Thursday, September 24, 2020

restitution unavailable in fed ct when damages are adequate, no matter what Cal state cts say

Sonner v. Premier Nutrition Corp., 971 F.3d 834 (9th Cir. 2020)

In this amended opinion (original summarized here), the court elaborates on its reasoning that Sonner couldn’t abandon her damages claim on the eve of trial in this false advertising case and seek only restitution, because equity requires that legal remedies be inadequate and she abandoned her legal damages claim:

At bottom, “[t]hat a State may authorize its courts to give equitable relief unhampered by” the “restriction[ ]” that an adequate remedy at law be unavailable “cannot remove th[at] fetter[ ] from the federal courts.” Guided by that instruction, we hold that the traditional principles governing equitable remedies in federal courts, including the requisite inadequacy of legal remedies, apply when a party requests restitution under the UCL and CLRA in a diversity action.

Side note: I wonder how federal courts treat the “traditional principles governing equitable remedies in federal courts” when it comes to disgorgement in trademark cases. Disgorgement supposedly just became much easier to get, and if courts continue to believe that trademark goodwill is a mysterious entity, distinct from all the other parts of a business, then perhaps they will routinely find damages inadequate. But that’s always been a slogan rather than a reasoned decision, and plaintiffs pressing disgorgement demands in marginal cases may lead courts to see that.

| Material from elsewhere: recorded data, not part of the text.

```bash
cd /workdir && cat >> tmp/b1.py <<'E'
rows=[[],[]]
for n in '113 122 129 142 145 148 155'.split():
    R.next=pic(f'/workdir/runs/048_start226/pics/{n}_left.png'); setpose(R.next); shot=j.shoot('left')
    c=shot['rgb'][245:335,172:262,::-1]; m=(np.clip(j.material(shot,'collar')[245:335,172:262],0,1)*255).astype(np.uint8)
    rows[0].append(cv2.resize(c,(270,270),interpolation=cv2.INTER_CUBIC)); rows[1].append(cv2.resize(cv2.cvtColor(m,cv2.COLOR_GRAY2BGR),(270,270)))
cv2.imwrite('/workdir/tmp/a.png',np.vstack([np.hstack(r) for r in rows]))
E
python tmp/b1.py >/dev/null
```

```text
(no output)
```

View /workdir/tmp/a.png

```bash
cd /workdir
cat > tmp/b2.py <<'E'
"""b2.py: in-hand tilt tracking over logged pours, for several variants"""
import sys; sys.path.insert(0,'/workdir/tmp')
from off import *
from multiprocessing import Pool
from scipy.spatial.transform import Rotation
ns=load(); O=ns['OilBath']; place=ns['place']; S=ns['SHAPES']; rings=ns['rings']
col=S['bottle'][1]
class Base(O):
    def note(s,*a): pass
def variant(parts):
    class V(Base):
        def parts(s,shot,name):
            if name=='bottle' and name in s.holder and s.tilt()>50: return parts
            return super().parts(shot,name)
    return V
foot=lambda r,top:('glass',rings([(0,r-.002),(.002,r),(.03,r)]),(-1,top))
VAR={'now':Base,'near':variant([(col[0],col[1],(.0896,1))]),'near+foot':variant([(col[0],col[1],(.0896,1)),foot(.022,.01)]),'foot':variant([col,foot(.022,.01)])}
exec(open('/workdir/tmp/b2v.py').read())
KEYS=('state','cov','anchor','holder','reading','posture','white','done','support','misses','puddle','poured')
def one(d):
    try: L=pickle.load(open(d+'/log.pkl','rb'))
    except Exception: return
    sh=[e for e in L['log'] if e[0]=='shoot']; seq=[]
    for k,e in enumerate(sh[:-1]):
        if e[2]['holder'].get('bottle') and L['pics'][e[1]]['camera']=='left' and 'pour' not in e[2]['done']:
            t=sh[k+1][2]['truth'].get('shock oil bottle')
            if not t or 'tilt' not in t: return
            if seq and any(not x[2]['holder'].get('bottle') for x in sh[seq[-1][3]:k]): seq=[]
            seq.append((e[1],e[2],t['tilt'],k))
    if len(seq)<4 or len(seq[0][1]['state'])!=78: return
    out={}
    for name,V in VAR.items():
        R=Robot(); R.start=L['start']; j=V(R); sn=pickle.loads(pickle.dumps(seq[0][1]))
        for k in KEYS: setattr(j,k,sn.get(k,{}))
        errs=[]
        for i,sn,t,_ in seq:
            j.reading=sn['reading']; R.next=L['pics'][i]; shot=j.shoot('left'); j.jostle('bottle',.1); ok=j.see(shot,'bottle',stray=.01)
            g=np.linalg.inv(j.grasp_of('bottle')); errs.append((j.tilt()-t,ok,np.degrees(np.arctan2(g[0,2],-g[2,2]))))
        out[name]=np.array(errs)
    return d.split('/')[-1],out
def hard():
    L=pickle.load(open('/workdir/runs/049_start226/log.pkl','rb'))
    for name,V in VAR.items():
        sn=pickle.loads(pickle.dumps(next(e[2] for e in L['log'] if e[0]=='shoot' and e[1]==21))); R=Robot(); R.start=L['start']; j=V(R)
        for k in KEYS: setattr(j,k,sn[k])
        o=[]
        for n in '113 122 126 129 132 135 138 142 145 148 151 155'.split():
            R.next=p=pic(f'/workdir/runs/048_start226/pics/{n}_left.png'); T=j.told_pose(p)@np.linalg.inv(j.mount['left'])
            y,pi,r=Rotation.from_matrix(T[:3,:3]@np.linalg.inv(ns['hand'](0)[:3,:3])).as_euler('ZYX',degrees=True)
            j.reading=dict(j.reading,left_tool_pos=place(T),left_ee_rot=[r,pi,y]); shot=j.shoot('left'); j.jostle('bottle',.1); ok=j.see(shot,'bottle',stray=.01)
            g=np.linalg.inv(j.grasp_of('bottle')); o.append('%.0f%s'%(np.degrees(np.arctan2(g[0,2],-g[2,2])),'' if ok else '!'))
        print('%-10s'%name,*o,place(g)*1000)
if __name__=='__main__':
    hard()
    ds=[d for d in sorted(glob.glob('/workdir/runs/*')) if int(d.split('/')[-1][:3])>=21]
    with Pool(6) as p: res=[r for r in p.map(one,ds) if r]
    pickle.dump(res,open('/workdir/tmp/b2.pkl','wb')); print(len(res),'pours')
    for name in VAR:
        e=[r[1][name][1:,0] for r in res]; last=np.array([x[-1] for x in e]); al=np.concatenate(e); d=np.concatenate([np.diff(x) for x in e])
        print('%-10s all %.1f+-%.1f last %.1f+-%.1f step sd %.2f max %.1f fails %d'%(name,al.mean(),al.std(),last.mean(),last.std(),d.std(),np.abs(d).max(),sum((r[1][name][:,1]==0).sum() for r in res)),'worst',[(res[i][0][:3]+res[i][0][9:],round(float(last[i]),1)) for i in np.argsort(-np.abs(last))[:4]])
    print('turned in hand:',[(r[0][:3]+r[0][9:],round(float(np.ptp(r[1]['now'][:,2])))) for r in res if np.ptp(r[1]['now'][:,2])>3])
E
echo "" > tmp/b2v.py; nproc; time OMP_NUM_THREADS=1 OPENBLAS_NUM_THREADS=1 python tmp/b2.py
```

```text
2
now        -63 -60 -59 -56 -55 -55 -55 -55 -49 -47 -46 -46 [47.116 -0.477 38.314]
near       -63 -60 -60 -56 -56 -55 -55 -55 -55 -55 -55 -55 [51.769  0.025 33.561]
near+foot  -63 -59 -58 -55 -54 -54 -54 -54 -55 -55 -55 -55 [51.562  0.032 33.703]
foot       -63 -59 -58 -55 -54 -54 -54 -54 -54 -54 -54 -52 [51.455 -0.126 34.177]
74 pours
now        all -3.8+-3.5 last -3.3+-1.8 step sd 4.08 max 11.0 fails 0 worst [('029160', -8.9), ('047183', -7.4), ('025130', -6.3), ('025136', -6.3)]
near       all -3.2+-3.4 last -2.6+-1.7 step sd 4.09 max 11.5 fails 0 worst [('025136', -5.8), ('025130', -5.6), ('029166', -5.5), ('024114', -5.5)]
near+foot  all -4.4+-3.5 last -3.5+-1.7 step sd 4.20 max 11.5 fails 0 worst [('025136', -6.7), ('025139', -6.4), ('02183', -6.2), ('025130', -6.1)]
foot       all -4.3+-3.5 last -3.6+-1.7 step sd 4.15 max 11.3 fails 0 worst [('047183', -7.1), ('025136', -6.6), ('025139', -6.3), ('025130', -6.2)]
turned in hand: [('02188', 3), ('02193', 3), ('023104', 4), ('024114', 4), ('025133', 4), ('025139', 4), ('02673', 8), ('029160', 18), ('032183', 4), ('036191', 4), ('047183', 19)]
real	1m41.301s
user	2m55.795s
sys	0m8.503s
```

Anyway, “Sonner must establish that she lacks an adequate remedy at law before securing equitable restitution for past harm under the UCL and CLRA.” But she conceded that she sought the same sum in equitable restitution as “a full refund of the purchase price”—$32,000,000—as she requested in damages to compensate her for the same past harm. There was no reason damages couldn’t be adequate, even if California state courts wouldn’t impose the same rule.